Towards Domain Generalization for Multi-view 3D Object Detection in Bird-Eye-View
This addresses domain shift issues in camera-only 3D object detection for autonomous driving, offering a novel approach to improve robustness across different datasets, though it is incremental as it builds on existing MV3D-Det methods.
The paper tackles the problem of domain generalization for multi-view 3D object detection in Bird-Eye-View, where performance degrades when input images differ from training domains, and proposes DG-BEV to decouple depth estimation and use adversarial training, achieving reduced performance drop on unseen domains without harming source domain accuracy as shown in experiments on Waymo, nuScenes, and Lyft datasets.

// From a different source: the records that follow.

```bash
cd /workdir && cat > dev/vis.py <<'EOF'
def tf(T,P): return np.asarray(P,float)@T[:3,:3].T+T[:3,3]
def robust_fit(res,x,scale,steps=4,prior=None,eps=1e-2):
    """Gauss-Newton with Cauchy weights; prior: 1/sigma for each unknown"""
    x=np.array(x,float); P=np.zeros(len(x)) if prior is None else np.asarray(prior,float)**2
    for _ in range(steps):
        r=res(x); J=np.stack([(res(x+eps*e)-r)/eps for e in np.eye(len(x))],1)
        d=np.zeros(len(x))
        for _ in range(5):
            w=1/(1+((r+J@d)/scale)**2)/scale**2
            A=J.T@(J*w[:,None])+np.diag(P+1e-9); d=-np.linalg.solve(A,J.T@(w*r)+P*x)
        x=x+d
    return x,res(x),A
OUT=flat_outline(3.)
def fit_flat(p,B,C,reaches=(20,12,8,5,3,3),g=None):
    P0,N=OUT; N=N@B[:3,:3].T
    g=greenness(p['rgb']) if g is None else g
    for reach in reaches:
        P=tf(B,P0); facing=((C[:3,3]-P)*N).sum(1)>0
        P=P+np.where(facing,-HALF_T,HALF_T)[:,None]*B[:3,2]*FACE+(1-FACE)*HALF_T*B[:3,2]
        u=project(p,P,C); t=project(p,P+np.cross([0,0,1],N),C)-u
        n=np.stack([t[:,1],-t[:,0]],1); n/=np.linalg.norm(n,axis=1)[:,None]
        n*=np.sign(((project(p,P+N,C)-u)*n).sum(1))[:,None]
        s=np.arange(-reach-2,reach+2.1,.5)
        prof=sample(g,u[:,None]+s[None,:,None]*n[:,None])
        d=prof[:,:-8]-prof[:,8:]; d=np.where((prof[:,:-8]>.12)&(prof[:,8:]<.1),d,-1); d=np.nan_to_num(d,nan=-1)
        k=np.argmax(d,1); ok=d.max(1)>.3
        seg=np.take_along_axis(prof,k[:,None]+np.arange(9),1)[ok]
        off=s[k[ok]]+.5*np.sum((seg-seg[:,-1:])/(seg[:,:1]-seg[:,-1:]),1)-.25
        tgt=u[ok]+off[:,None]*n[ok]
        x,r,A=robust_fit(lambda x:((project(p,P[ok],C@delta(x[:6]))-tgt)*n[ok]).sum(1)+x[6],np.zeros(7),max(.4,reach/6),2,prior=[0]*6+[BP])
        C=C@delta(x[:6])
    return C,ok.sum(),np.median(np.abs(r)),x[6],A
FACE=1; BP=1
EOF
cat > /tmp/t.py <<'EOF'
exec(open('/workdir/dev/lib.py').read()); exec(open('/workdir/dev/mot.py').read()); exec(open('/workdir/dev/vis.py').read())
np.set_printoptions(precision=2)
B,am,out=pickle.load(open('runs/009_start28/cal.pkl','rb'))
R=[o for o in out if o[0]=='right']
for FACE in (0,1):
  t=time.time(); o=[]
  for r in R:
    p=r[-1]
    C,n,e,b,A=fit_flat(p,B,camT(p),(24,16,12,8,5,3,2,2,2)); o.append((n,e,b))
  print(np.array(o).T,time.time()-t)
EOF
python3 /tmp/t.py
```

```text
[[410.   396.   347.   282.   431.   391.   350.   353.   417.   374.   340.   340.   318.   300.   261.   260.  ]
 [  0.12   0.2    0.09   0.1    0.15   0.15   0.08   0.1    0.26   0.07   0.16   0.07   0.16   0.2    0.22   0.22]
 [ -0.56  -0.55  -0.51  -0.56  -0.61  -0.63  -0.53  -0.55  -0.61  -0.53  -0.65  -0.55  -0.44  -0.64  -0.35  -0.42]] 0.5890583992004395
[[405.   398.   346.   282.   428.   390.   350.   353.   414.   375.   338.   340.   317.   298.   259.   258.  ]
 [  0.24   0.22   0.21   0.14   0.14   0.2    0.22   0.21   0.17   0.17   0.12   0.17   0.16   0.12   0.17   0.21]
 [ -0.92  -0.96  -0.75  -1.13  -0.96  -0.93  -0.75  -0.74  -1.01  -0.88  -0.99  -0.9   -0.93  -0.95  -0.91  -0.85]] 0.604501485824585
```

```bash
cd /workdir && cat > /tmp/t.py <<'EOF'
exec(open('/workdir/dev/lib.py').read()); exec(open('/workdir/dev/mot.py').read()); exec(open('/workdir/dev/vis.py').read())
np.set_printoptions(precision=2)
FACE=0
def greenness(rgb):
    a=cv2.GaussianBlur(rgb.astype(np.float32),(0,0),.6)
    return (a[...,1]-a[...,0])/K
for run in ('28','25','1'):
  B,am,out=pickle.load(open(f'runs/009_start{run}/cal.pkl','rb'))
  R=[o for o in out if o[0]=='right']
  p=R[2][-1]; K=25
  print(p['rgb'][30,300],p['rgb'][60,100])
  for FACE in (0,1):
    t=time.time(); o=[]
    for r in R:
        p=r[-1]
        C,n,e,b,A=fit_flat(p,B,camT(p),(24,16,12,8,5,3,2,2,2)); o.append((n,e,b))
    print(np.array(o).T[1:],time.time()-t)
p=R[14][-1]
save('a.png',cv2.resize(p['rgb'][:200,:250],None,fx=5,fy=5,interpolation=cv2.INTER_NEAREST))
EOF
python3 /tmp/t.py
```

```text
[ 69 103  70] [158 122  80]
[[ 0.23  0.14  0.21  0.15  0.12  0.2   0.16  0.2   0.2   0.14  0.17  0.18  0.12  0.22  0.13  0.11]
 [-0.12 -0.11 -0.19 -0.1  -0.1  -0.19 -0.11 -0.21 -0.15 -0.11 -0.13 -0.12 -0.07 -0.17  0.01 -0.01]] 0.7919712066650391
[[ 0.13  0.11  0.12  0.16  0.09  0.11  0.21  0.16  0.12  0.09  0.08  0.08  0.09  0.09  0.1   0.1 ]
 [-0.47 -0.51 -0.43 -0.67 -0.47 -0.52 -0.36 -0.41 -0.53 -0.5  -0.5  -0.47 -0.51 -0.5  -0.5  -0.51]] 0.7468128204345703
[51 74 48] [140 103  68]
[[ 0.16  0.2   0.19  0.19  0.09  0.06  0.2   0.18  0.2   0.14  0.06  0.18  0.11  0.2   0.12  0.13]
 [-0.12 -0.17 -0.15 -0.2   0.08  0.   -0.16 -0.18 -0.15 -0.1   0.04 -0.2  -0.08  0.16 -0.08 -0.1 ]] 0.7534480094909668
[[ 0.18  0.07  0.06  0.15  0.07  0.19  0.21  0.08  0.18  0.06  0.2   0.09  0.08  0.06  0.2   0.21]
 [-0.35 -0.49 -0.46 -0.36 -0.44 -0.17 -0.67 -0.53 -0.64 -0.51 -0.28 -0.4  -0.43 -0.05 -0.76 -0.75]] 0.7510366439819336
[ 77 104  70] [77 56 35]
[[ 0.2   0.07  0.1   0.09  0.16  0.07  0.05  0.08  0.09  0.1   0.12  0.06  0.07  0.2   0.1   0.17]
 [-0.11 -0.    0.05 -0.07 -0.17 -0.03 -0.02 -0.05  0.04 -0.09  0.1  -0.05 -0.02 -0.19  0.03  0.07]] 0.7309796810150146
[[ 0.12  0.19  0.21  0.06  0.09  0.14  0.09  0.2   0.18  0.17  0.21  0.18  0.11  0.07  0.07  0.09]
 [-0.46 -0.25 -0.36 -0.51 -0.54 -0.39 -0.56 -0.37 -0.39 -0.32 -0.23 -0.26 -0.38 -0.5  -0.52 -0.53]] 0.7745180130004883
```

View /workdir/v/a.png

Multi-view 3D object detection (MV3D-Det) in Bird-Eye-View (BEV) has drawn extensive attention due to its low cost and high efficiency. Although new algorithms for camera-only 3D object detection have been continuously proposed, most of them may risk drastic performance degradation when the domain of input images differs from that of training. In this paper, we first analyze the causes of the domain gap for the MV3D-Det task. Based on the covariate shift assumption, we find that the gap mainly attributes to the feature distribution of BEV, which is determined by the quality of both depth estimation and 2D image's feature representation. To acquire a robust depth prediction, we propose to decouple the depth estimation from the intrinsic parameters of the camera (i.e. the focal length) through converting the prediction of metric depth to that of scale-invariant depth and perform dynamic perspective augmentation to increase the diversity of the extrinsic parameters (i.e. the camera poses) by utilizing homography. Moreover, we modify the focal length values to create multiple pseudo-domains and construct an adversarial training loss to encourage the feature representation to be more domain-agnostic. Without bells and whistles, our approach, namely DG-BEV, successfully alleviates the performance drop on the unseen target domain without impairing the accuracy of the source domain. Extensive experiments on various public datasets, including Waymo, nuScenes, and Lyft, demonstrate the generalization and effectiveness of our approach. To the best of our knowledge, this is the first systematic study to explore a domain generalization method for MV3D-Det.